(Por Lorena Bermejo, para Télam) A 15 días del fallecimiento de Manuel Benítez, trabajador del Refugio Frey, el Colectivo de Refugieros y Refugieras de Bariloche, junto con la familia de Manuel, marcharon por el centro de la ciudad de San Carlos de Bariloche en reclamo de justicia y para dar cuenta de las condiciones de trabajo en los refugios de montaña. Benítez murió de hipotermia en medio de una tormenta de nieve cuando ascendía desde el Cerro Catedral hasta el refugio para cumplir con su jornada laboral.

El joven de 29 años trabajaba en el Refugio Frey desde diciembre del año pasado. Ese miércoles, cuando Benítez encaró el sendero rumbo al refugio, la nevada llevaba más de dos días cayendo sobre la montaña.

"El mismo día que Manu tenía que subir, yo le avisé a Federico Pajarín, que es nuestro jefe y quien tiene la concesión del refugio, que estaba nevando muchísimo y que por favor le avisara que no subiera pero él nunca le dijo nada", señaló a Télam Lucas Miglioranzi, trabajador del refugio Frey desde hace siete años y compañero de Benítez.

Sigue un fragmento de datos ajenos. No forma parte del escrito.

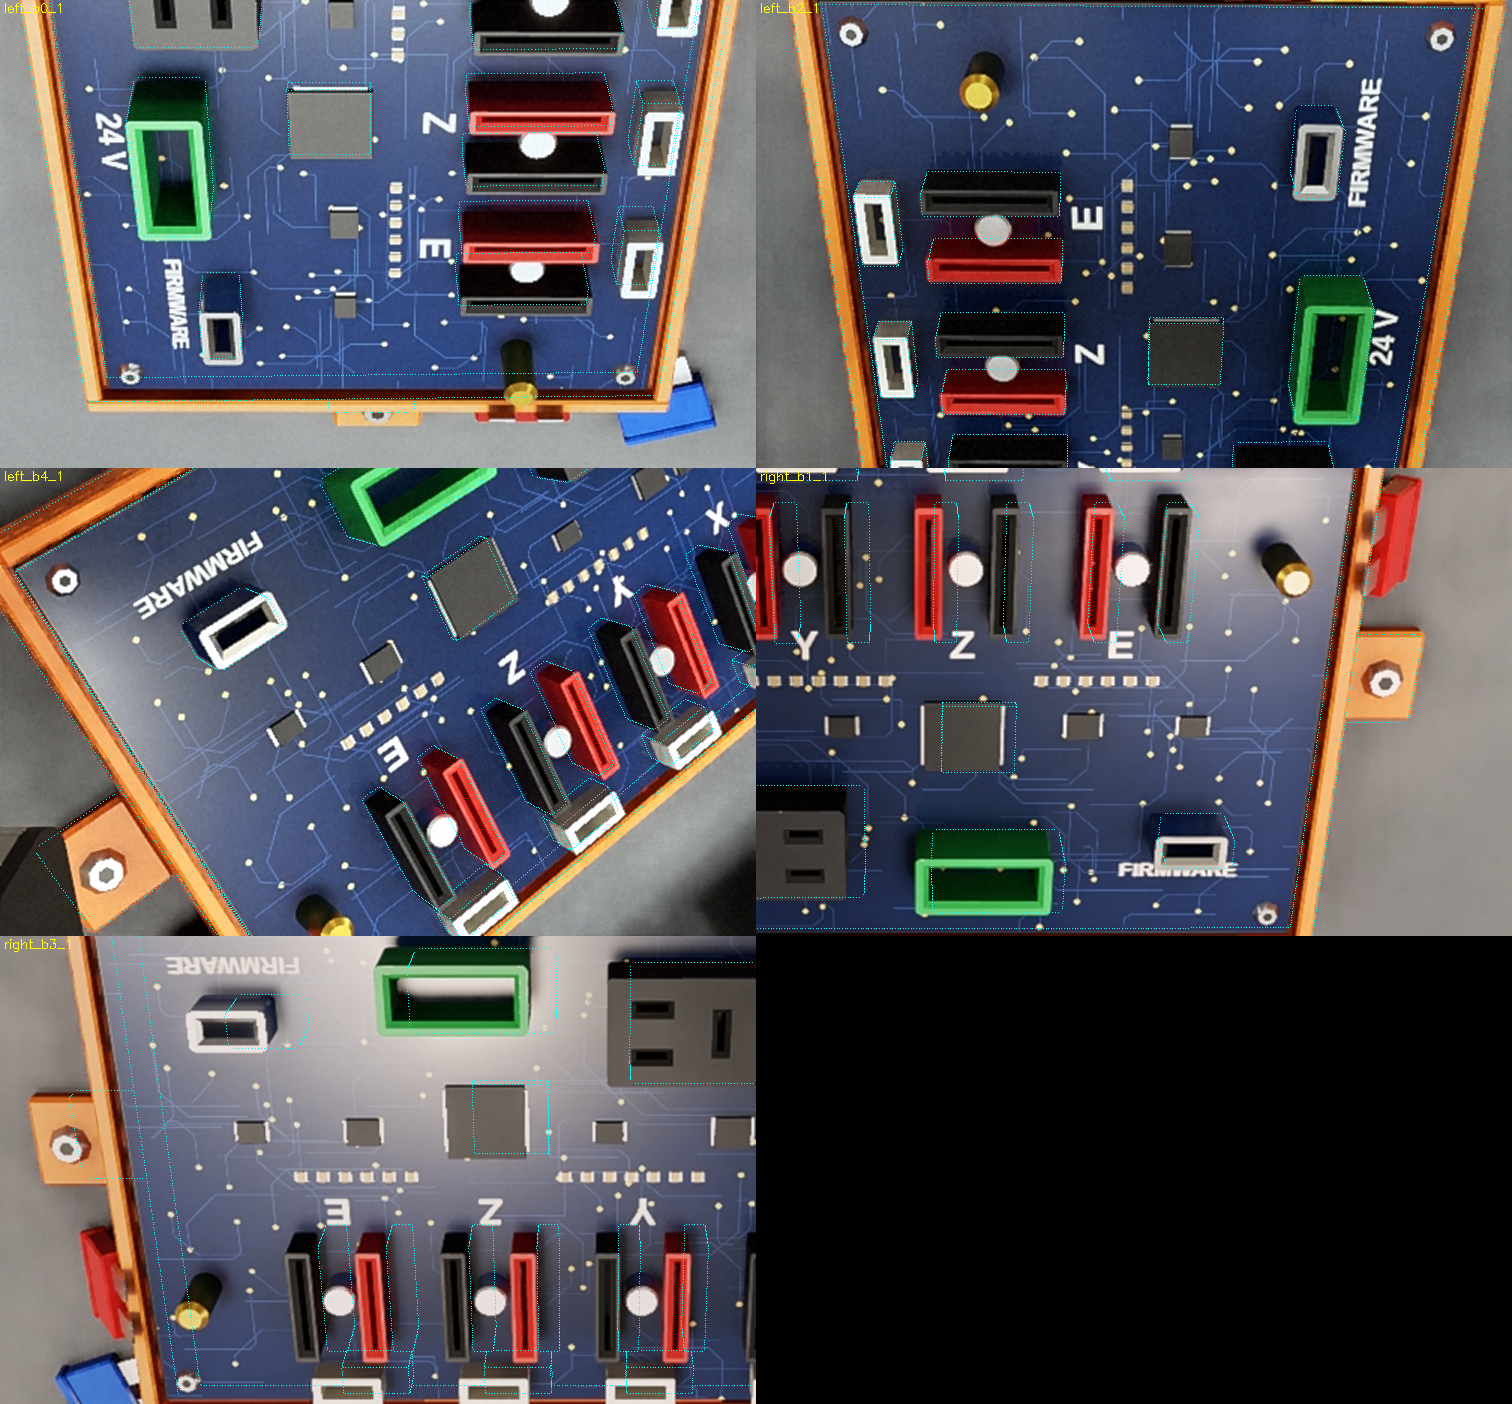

"Como refugieros no recibimos ningún tipo de capacitación ni de equipamiento. Uno se va capacitando en el mismo andar en la montaña. Deberían proveernos de lo imprescindible y explicarnos qué implica manejar un refugio", agregó Miglioranzi, integrante del Colectivo, del que forman parte trabajadores del refugio Manfredo Segre -conocido como Laguna Negra-, Otto Meiling -en el monte Tronador-, Frey y San Martín -construido junto a la laguna Jakob- entre otros refugios ubicados dentro del Parque Nacional Nahuel Huapi.

"El refugiero es quien se encarga de recibir a los visitantes y asesorarlos sobre los caminos, pero también mantenemos los baños en condiciones, bombeamos el agua, nos encargamos de estar pendientes cuando nieva o se congela el sistema, bajamos a un kilómetro para encender la turbina para que haya luz en el refugio. Son muchos los conocimientos que hay que tener", resaltó el trabajador del refugio Frey.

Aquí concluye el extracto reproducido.